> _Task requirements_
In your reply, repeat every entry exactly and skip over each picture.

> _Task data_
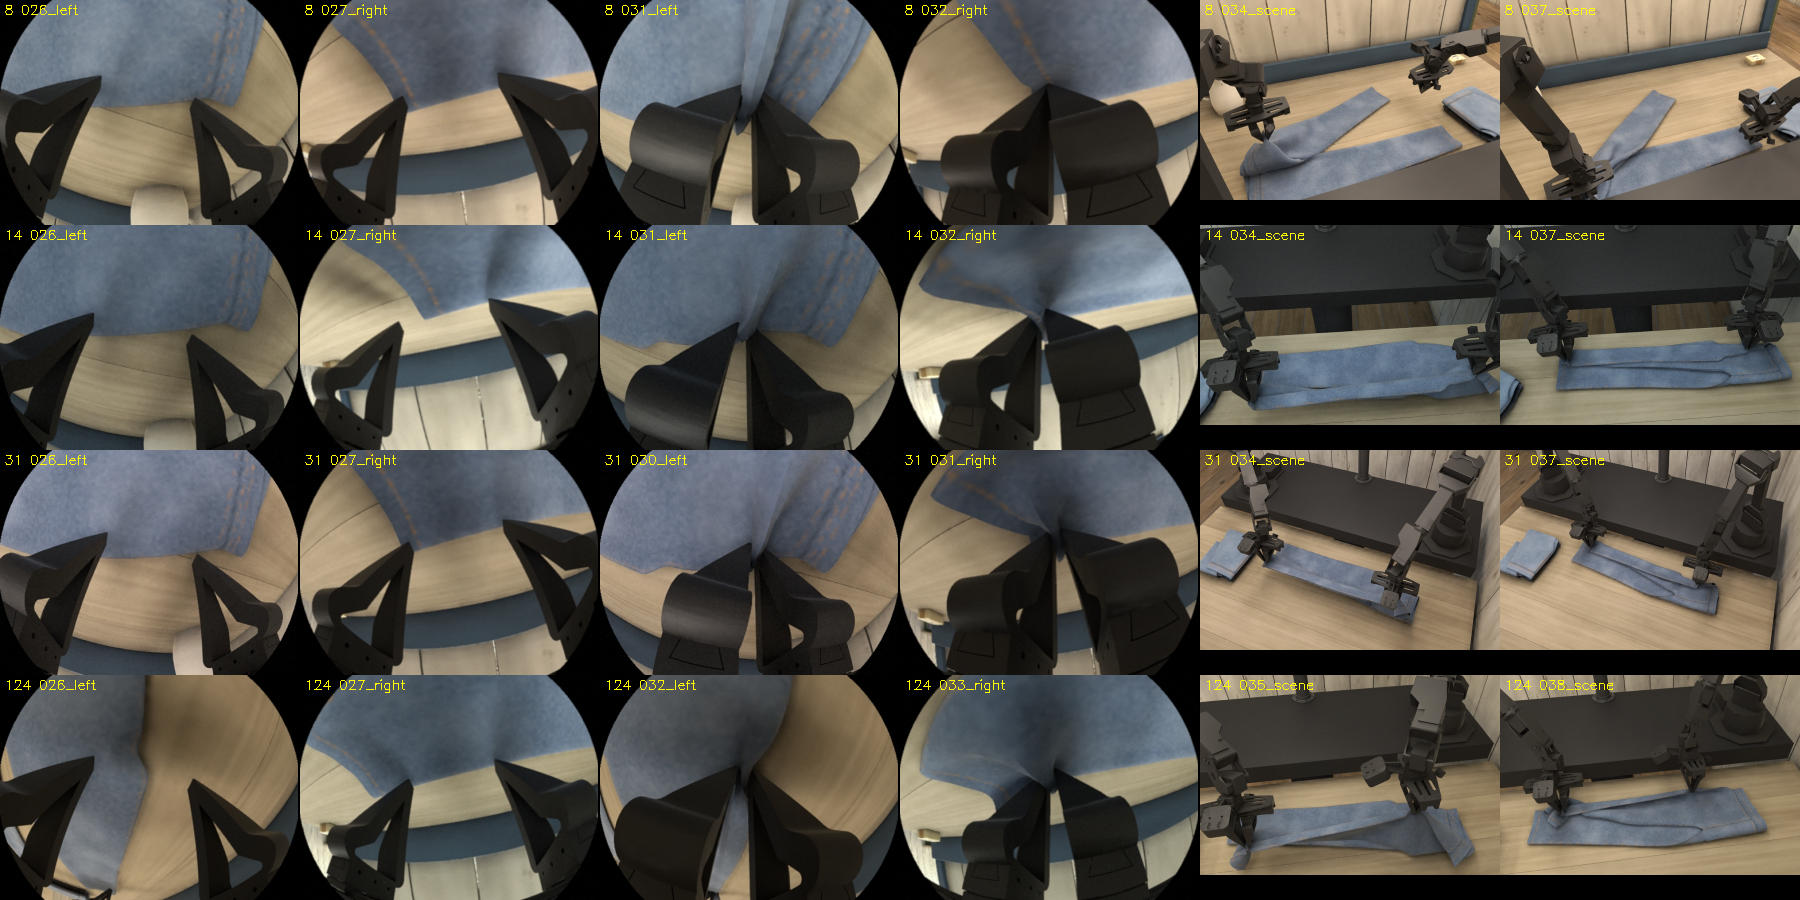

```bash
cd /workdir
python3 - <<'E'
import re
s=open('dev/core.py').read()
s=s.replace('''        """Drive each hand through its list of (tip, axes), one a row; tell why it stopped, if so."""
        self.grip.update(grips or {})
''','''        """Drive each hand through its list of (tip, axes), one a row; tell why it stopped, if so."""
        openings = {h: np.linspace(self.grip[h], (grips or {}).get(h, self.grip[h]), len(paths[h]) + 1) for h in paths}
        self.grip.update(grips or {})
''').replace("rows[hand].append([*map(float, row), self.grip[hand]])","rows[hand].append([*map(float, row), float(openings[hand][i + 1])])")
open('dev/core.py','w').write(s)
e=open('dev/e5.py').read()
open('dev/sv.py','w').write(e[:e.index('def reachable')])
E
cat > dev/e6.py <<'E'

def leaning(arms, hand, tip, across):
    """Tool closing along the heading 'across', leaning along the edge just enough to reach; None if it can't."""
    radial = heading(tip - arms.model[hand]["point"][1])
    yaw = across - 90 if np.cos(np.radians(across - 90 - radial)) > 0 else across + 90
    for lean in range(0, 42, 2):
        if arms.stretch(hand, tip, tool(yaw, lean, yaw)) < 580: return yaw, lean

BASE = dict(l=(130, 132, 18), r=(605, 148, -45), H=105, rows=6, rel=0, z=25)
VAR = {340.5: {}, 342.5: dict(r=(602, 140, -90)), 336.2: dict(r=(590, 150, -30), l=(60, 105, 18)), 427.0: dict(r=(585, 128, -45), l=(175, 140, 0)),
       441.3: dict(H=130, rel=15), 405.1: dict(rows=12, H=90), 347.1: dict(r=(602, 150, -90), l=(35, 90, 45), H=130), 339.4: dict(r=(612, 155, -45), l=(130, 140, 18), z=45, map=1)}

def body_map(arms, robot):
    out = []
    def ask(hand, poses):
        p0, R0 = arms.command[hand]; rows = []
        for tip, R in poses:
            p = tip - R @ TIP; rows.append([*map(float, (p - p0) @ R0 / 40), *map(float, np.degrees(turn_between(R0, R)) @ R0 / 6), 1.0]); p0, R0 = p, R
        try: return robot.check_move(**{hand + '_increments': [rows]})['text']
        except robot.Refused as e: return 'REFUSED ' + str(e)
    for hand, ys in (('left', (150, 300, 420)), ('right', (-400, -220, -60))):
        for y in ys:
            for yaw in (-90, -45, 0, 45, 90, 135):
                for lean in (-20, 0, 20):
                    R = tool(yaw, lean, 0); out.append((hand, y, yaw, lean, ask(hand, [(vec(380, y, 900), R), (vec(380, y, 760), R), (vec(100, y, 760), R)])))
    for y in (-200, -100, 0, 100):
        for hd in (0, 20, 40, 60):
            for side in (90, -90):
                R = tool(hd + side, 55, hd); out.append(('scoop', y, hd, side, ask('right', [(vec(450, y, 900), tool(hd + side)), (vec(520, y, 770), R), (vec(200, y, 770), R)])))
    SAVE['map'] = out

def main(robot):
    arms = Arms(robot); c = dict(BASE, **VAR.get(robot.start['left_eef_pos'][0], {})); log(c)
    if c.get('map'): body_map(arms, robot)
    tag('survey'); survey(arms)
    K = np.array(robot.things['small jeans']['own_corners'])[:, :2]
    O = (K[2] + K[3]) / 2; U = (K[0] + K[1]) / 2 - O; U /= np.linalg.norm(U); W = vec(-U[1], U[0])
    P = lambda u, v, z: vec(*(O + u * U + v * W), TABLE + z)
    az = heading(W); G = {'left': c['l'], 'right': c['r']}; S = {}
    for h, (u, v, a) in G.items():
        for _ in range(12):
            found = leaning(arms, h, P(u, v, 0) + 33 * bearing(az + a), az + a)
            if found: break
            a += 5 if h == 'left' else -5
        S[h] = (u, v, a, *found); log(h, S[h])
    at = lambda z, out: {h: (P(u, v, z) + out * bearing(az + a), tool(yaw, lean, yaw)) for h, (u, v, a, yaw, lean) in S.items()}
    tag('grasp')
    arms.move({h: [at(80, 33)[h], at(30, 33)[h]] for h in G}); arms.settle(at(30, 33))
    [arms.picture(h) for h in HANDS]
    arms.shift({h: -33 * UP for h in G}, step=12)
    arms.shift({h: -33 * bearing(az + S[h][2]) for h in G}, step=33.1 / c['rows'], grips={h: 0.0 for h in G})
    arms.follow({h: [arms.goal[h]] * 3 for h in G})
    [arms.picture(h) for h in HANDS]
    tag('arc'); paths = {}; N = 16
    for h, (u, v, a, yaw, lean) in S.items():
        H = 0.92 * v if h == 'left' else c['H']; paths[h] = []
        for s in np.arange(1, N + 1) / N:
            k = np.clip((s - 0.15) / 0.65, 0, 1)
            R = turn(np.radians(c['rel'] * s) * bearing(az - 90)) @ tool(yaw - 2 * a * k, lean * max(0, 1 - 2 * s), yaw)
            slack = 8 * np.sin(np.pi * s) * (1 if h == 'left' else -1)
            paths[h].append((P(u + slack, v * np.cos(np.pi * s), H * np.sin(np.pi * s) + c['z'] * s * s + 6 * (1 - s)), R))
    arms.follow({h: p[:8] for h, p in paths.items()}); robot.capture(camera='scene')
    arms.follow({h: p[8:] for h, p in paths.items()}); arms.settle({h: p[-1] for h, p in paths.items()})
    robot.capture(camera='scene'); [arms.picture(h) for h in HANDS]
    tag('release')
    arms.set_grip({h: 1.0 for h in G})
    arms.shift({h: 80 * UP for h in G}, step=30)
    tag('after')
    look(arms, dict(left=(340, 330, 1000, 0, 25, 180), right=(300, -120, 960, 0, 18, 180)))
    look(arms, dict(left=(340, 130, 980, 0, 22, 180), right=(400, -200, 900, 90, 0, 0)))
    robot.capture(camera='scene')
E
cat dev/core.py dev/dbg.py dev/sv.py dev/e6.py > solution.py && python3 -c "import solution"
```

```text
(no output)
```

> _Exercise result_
```bash
cd /workdir
python3 - <<'E'
import re
s=open('dev/core.py').read()
s=s.replace('''        """Drive each hand through its list of (tip, axes), one a row; tell why it stopped, if so."""
        self.grip.update(grips or {})
''','''        """Drive each hand through its list of (tip, axes), one a row; tell why it stopped, if so."""
        openings = {h: np.linspace(self.grip[h], (grips or {}).get(h, self.grip[h]), len(paths[h]) + 1) for h in paths}
        self.grip.update(grips or {})
''').replace("rows[hand].append([*map(float, row), self.grip[hand]])","rows[hand].append([*map(float, row), float(openings[hand][i + 1])])")
open('dev/core.py','w').write(s)
e=open('dev/e5.py').read()
open('dev/sv.py','w').write(e[:e.index('def reachable')])
E
cat > dev/e6.py <<'E'

def leaning(arms, hand, tip, across):
    """Tool closing along the heading 'across', leaning along the edge just enough to reach; None if it can't."""
    radial = heading(tip - arms.model[hand]["point"][1])
    yaw = across - 90 if np.cos(np.radians(across - 90 - radial)) > 0 else across + 90
    for lean in range(0, 42, 2):
        if arms.stretch(hand, tip, tool(yaw, lean, yaw)) < 580: return yaw, lean

BASE = dict(l=(130, 132, 18), r=(605, 148, -45), H=105, rows=6, rel=0, z=25)
VAR = {340.5: {}, 342.5: dict(r=(602, 140, -90)), 336.2: dict(r=(590, 150, -30), l=(60, 105, 18)), 427.0: dict(r=(585, 128, -45), l=(175, 140, 0)),
       441.3: dict(H=130, rel=15), 405.1: dict(rows=12, H=90), 347.1: dict(r=(602, 150, -90), l=(35, 90, 45), H=130), 339.4: dict(r=(612, 155, -45), l=(130, 140, 18), z=45, map=1)}

def body_map(arms, robot):
    out = []
    def ask(hand, poses):
        p0, R0 = arms.command[hand]; rows = []
        for tip, R in poses:
            p = tip - R @ TIP; rows.append([*map(float, (p - p0) @ R0 / 40), *map(float, np.degrees(turn_between(R0, R)) @ R0 / 6), 1.0]); p0, R0 = p, R
        try: return robot.check_move(**{hand + '_increments': [rows]})['text']
        except robot.Refused as e: return 'REFUSED ' + str(e)
    for hand, ys in (('left', (150, 300, 420)), ('right', (-400, -220, -60))):
        for y in ys:
            for yaw in (-90, -45, 0, 45, 90, 135):
                for lean in (-20, 0, 20):
                    R = tool(yaw, lean, 0); out.append((hand, y, yaw, lean, ask(hand, [(vec(380, y, 900), R), (vec(380, y, 760), R), (vec(100, y, 760), R)])))
    for y in (-200, -100, 0, 100):
        for hd in (0, 20, 40, 60):
            for side in (90, -90):
                R = tool(hd + side, 55, hd); out.append(('scoop', y, hd, side, ask('right', [(vec(450, y, 900), tool(hd + side)), (vec(520, y, 770), R), (vec(200, y, 770), R)])))
    SAVE['map'] = out

def main(robot):
    arms = Arms(robot); c = dict(BASE, **VAR.get(robot.start['left_eef_pos'][0], {})); log(c)
    if c.get('map'): body_map(arms, robot)
    tag('survey'); survey(arms)
    K = np.array(robot.things['small jeans']['own_corners'])[:, :2]
    O = (K[2] + K[3]) / 2; U = (K[0] + K[1]) / 2 - O; U /= np.linalg.norm(U); W = vec(-U[1], U[0])
    P = lambda u, v, z: vec(*(O + u * U + v * W), TABLE + z)
    az = heading(W); G = {'left': c['l'], 'right': c['r']}; S = {}
    for h, (u, v, a) in G.items():
        for _ in range(12):
            found = leaning(arms, h, P(u, v, 0) + 33 * bearing(az + a), az + a)
            if found: break
            a += 5 if h == 'left' else -5
        S[h] = (u, v, a, *found); log(h, S[h])
    at = lambda z, out: {h: (P(u, v, z) + out * bearing(az + a), tool(yaw, lean, yaw)) for h, (u, v, a, yaw, lean) in S.items()}
    tag('grasp')
    arms.move({h: [at(80, 33)[h], at(30, 33)[h]] for h in G}); arms.settle(at(30, 33))
    [arms.picture(h) for h in HANDS]
    arms.shift({h: -33 * UP for h in G}, step=12)
    arms.shift({h: -33 * bearing(az + S[h][2]) for h in G}, step=33.1 / c['rows'], grips={h: 0.0 for h in G})
    arms.follow({h: [arms.goal[h]] * 3 for h in G})
    [arms.picture(h) for h in HANDS]
    tag('arc'); paths = {}; N = 16
    for h, (u, v, a, yaw, lean) in S.items():
        H = 0.92 * v if h == 'left' else c['H']; paths[h] = []
        for s in np.arange(1, N + 1) / N:
            k = np.clip((s - 0.15) / 0.65, 0, 1)
            R = turn(np.radians(c['rel'] * s) * bearing(az - 90)) @ tool(yaw - 2 * a * k, lean * max(0, 1 - 2 * s), yaw)
            slack = 8 * np.sin(np.pi * s) * (1 if h == 'left' else -1)
            paths[h].append((P(u + slack, v * np.cos(np.pi * s), H * np.sin(np.pi * s) + c['z'] * s * s + 6 * (1 - s)), R))
    arms.follow({h: p[:8] for h, p in paths.items()}); robot.capture(camera='scene')
    arms.follow({h: p[8:] for h, p in paths.items()}); arms.settle({h: p[-1] for h, p in paths.items()})
    robot.capture(camera='scene'); [arms.picture(h) for h in HANDS]
    tag('release')
    arms.set_grip({h: 1.0 for h in G})
    arms.shift({h: 80 * UP for h in G}, step=30)
    tag('after')
    look(arms, dict(left=(340, 330, 1000, 0, 25, 180), right=(300, -120, 960, 0, 18, 180)))
    look(arms, dict(left=(340, 130, 980, 0, 22, 180), right=(400, -200, 900, 90, 0, 0)))
    robot.capture(camera='scene')
E
cat dev/core.py dev/dbg.py dev/sv.py dev/e6.py > solution.py && python3 -c "import solution"
```

```text
(no output)
```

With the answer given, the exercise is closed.